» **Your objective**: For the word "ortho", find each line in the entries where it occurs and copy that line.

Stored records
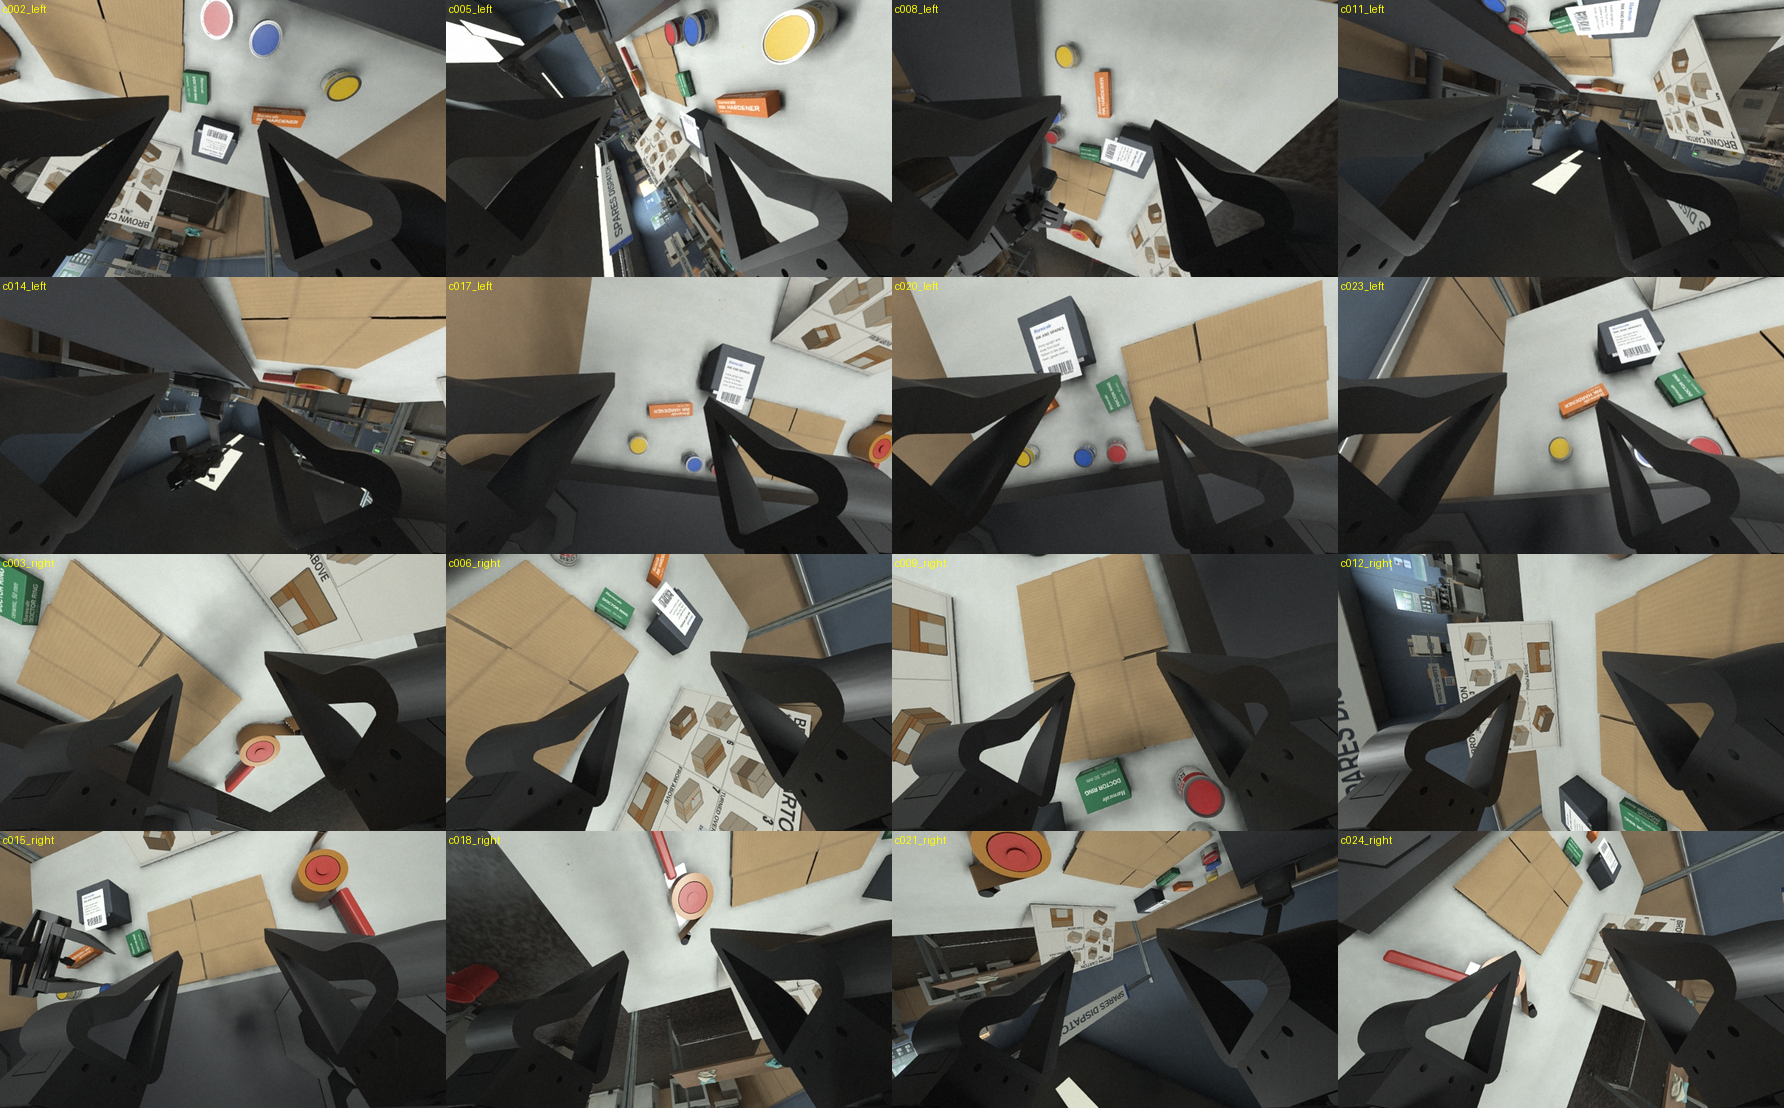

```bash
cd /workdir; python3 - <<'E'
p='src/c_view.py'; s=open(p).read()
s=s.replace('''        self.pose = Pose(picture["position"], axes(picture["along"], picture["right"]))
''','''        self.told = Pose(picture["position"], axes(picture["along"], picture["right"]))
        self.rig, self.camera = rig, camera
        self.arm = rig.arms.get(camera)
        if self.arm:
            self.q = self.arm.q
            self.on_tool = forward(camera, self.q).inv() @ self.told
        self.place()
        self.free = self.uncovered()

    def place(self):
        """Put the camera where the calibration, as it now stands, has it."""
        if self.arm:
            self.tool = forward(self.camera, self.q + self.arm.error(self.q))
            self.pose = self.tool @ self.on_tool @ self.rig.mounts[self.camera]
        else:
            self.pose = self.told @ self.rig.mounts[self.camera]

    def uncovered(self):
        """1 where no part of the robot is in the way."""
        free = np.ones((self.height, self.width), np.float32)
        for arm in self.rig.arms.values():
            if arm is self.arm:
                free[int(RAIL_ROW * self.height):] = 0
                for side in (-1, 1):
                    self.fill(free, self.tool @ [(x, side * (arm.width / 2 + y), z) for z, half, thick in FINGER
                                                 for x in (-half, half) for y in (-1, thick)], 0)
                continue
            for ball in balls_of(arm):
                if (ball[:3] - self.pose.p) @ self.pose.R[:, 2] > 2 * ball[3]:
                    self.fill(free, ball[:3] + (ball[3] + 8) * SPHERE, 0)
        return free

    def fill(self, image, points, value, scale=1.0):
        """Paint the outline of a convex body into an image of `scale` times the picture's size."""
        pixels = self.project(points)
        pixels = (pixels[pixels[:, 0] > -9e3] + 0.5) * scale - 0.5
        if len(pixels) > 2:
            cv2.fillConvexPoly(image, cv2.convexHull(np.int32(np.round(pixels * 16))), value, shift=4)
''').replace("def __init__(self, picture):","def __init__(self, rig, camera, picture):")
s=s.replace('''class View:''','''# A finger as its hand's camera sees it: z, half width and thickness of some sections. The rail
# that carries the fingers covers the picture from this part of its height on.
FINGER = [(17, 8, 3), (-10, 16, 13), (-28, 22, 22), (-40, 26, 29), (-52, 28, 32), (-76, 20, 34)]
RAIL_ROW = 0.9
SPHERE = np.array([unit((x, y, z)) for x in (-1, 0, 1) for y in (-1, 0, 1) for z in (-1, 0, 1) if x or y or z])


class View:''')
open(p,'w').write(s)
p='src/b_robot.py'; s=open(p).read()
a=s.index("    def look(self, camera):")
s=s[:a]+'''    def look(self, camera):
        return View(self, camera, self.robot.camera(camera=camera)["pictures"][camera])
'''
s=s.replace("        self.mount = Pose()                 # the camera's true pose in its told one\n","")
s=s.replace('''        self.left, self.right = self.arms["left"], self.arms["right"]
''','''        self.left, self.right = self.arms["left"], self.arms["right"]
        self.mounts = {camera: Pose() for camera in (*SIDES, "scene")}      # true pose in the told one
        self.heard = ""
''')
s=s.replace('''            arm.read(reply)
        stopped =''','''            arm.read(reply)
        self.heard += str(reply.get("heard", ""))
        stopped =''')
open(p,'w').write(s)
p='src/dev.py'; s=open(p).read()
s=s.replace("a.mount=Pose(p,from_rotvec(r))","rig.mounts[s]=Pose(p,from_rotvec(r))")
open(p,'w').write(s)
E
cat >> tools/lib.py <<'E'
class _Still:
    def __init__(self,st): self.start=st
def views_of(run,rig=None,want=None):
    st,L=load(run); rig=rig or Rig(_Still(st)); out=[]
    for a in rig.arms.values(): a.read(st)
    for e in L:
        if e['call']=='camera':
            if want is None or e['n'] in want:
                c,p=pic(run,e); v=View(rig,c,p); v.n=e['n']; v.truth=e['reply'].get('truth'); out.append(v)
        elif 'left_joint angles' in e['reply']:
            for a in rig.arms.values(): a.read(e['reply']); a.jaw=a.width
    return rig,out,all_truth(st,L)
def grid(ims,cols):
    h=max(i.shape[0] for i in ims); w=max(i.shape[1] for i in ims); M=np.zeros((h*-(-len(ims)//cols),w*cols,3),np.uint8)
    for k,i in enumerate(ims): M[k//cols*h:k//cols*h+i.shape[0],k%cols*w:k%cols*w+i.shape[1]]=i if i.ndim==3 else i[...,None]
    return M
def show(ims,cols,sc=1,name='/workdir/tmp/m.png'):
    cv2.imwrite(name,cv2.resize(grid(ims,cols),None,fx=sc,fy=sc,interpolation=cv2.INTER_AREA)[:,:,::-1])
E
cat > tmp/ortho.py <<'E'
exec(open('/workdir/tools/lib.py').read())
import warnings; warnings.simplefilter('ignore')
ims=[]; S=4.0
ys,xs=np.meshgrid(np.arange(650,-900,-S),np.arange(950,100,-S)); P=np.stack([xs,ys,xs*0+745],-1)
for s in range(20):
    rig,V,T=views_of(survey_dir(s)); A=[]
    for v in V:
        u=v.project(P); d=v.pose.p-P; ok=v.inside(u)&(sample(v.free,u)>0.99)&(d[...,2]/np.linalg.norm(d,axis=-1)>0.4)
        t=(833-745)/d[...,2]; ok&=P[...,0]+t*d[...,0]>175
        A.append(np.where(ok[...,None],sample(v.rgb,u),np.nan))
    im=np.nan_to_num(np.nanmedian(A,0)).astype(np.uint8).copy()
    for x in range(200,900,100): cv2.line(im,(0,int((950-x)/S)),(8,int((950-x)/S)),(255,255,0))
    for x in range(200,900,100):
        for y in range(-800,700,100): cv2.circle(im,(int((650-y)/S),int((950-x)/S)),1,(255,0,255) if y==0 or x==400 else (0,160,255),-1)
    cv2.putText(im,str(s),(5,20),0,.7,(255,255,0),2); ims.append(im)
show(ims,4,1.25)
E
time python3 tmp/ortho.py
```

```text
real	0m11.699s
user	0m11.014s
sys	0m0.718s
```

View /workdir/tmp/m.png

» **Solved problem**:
cat > tmp/ortho.py <<'E'
time python3 tmp/ortho.py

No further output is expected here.